I even contemplated going outside to avoid the shallows and marshes but didn’t know the conditions at the inlets, how far out sandbars were, etc, plus wind in my face. I did see pelicans! The threat of thunderstorms had most people heading off the water around 2p, but the forecast had been clear for Oyster, so kept heading south as I watched storm clouds form on the horizon and blow north. It wasn’t until nearing Oyster that I saw one that might catch me.

I’m staying tonight with adventure outfitter Dave Burden, who also hosted me many years ago when I was paddling from Miami to Maine. He’s based in Cape Charles and normally lives in a boat at the marina where I’ll stop today, but he’s hosting some friends there, so he and I are at his house.  Since the house is currently undergoing reservations, there is no running water – but that just makes things interesting. Poor Dave, who’s been working crazy long days starting at 4a& 5a during the holidays, came in last night and realized I had not eaten (carrying provisions on an outrigger canoe is seriously challenging, I’m lucky I got what I go on it-plus snacks!), so he went running out again and got food.

I’ll be back here today so I can go light, plus I can take a late start since the tide goes out til 2 and then I can let it push me up the Chesapeake side to Cape Charles. I hope my canoe is okay-I left it at the boat launch not hidden at all, but people so far have been kind. Dave had left me his truck to get back to the marina and take a shower and then get to his house.

Today should be an easier day-navigating with charts that are using information they last got in 1998 in these back bays is stupid.
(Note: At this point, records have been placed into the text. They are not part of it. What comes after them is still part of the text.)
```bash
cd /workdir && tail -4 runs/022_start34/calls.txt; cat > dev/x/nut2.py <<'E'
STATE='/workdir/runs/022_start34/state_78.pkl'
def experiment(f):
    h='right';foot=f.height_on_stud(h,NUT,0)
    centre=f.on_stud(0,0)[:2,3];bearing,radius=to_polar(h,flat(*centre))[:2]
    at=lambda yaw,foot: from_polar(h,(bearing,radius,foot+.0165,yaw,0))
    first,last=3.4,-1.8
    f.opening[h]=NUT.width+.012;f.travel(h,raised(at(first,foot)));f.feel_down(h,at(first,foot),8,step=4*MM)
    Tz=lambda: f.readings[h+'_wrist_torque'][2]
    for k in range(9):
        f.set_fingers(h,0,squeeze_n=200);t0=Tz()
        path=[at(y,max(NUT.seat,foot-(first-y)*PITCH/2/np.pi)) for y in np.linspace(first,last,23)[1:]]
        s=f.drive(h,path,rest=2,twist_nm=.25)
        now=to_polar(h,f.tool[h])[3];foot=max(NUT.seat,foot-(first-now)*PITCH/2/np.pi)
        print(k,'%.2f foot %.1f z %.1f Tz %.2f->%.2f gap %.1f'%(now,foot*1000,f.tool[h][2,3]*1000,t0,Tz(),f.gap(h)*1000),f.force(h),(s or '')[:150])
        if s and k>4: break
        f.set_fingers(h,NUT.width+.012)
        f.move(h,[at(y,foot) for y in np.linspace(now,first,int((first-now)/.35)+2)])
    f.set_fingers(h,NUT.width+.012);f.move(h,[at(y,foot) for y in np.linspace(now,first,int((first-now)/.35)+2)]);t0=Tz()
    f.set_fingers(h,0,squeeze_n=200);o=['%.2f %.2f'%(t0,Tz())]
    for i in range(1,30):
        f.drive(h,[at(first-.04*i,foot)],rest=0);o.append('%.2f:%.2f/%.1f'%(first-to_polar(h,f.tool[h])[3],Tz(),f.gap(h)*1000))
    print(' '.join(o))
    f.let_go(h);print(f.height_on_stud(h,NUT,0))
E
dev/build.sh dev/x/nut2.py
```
Many of the markers are just gone-and some are on sandbars. It’s a totally different back bay than I had remembered- definitely not advisable to take an OC1, doable, but you can’t let your mind wander like I did mine when I ran over that last oyster patch.

The beauty here cannot be taken for granted or missed-it is so special and alive with life-oysters, turtles, birds.  I’d love to come back here and poke around on a non-windy day-and wind isn’t so bad if you are just going ten miles or so- and do just local trips to the barrier islands-hike and camp on them-with the family. Carl tells me I say that wherever I go! I always want to come back with the family.

So today is a late start, thankfully, and some repair work on my poor canoe. It’s taken on a bit of water-I think it can do the 25 miles with nothing but am also thinking I should tape some of the deeper gashes that have gone thru. My poor Pueo!!!